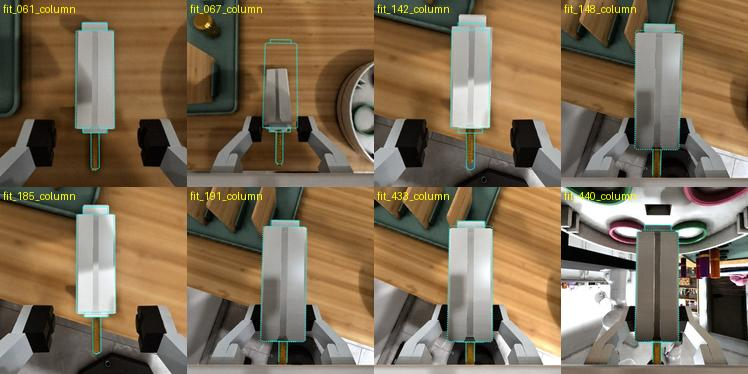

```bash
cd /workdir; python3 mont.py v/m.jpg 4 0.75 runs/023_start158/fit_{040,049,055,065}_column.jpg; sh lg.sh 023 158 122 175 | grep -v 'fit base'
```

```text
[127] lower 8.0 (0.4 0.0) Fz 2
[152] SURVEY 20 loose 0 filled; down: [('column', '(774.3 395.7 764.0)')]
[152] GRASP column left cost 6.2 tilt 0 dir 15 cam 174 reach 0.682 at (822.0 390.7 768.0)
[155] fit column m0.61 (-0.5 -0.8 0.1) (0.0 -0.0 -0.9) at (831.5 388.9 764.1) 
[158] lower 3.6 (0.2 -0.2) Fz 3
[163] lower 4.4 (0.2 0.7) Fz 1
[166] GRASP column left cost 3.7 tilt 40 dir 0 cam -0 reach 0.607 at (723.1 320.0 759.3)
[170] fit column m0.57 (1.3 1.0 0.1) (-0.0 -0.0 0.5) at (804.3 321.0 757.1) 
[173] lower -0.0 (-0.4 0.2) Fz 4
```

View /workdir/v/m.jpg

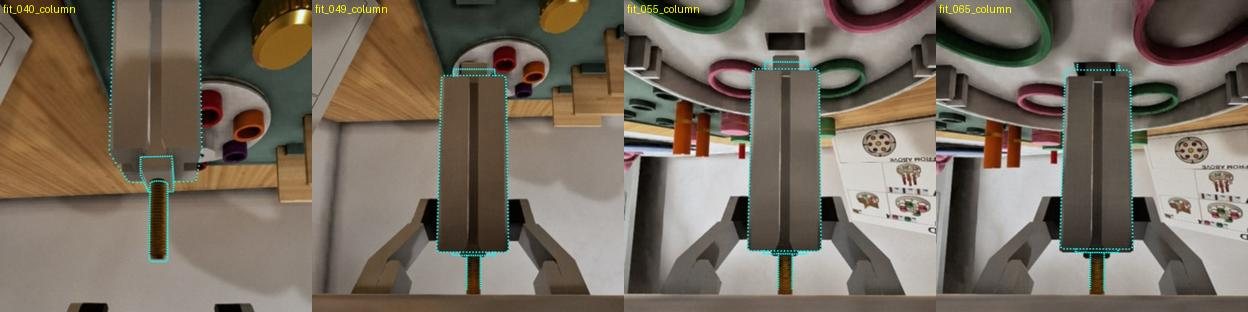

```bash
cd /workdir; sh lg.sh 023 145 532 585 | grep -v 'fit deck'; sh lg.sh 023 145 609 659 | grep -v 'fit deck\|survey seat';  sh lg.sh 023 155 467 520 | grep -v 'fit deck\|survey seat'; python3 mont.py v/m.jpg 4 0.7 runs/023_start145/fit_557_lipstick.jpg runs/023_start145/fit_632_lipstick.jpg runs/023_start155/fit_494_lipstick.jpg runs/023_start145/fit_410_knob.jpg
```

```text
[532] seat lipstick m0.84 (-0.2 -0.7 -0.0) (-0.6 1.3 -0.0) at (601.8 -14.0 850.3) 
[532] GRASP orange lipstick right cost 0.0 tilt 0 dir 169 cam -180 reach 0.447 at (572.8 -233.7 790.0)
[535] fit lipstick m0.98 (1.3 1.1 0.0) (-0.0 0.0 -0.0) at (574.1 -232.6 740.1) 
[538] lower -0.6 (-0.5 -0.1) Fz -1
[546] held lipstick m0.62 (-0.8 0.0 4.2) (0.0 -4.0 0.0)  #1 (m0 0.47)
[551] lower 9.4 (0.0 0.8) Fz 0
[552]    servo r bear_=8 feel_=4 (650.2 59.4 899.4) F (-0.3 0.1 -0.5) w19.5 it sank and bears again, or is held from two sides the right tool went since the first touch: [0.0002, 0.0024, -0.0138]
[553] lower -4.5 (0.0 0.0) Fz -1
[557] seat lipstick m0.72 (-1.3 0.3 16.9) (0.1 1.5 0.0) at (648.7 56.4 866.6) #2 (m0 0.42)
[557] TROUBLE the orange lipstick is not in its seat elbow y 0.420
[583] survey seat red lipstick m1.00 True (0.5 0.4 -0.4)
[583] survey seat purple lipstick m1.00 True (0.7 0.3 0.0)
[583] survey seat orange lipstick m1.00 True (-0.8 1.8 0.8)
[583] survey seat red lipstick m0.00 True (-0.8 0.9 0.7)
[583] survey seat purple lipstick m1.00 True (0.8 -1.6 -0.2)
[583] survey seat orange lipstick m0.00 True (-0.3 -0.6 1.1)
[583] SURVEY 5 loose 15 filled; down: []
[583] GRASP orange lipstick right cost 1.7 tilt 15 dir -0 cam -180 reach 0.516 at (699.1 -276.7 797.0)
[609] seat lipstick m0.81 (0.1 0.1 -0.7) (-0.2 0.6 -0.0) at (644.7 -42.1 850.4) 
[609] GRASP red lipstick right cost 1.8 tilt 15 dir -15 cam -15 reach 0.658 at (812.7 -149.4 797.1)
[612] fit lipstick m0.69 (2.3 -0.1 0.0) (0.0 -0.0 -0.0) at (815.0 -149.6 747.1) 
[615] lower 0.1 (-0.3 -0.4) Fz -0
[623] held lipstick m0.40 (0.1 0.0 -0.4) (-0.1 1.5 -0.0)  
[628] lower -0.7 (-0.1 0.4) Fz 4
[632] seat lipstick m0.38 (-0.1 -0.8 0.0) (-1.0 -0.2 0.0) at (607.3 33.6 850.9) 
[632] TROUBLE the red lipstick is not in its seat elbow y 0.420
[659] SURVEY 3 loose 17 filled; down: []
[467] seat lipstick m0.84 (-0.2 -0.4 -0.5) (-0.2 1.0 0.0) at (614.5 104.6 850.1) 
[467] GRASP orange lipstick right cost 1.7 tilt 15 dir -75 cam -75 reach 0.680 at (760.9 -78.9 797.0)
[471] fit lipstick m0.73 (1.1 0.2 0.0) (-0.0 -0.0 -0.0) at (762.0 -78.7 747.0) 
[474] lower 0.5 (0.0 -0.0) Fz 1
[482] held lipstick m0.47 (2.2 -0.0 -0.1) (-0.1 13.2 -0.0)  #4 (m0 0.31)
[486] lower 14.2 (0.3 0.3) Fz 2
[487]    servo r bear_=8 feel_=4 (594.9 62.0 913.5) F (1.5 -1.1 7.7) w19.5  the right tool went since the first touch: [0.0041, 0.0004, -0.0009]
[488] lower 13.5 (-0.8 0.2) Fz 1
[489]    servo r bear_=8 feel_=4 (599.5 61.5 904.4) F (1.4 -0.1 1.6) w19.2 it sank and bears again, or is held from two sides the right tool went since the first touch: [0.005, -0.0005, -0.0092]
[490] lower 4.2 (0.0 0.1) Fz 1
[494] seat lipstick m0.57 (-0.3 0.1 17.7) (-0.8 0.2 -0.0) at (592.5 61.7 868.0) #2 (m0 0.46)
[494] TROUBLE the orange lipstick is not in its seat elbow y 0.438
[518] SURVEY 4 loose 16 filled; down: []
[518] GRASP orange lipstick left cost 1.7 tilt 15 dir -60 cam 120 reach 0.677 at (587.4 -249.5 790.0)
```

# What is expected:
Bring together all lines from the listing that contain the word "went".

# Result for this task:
[552]    servo r bear_=8 feel_=4 (650.2 59.4 899.4) F (-0.3 0.1 -0.5) w19.5 it sank and bears again, or is held from two sides the right tool went since the first touch: [0.0002, 0.0024, -0.0138]
[487]    servo r bear_=8 feel_=4 (594.9 62.0 913.5) F (1.5 -1.1 7.7) w19.5  the right tool went since the first touch: [0.0041, 0.0004, -0.0009]
[489]    servo r bear_=8 feel_=4 (599.5 61.5 904.4) F (1.4 -0.1 1.6) w19.2 it sank and bears again, or is held from two sides the right tool went since the first touch: [0.005, -0.0005, -0.0092]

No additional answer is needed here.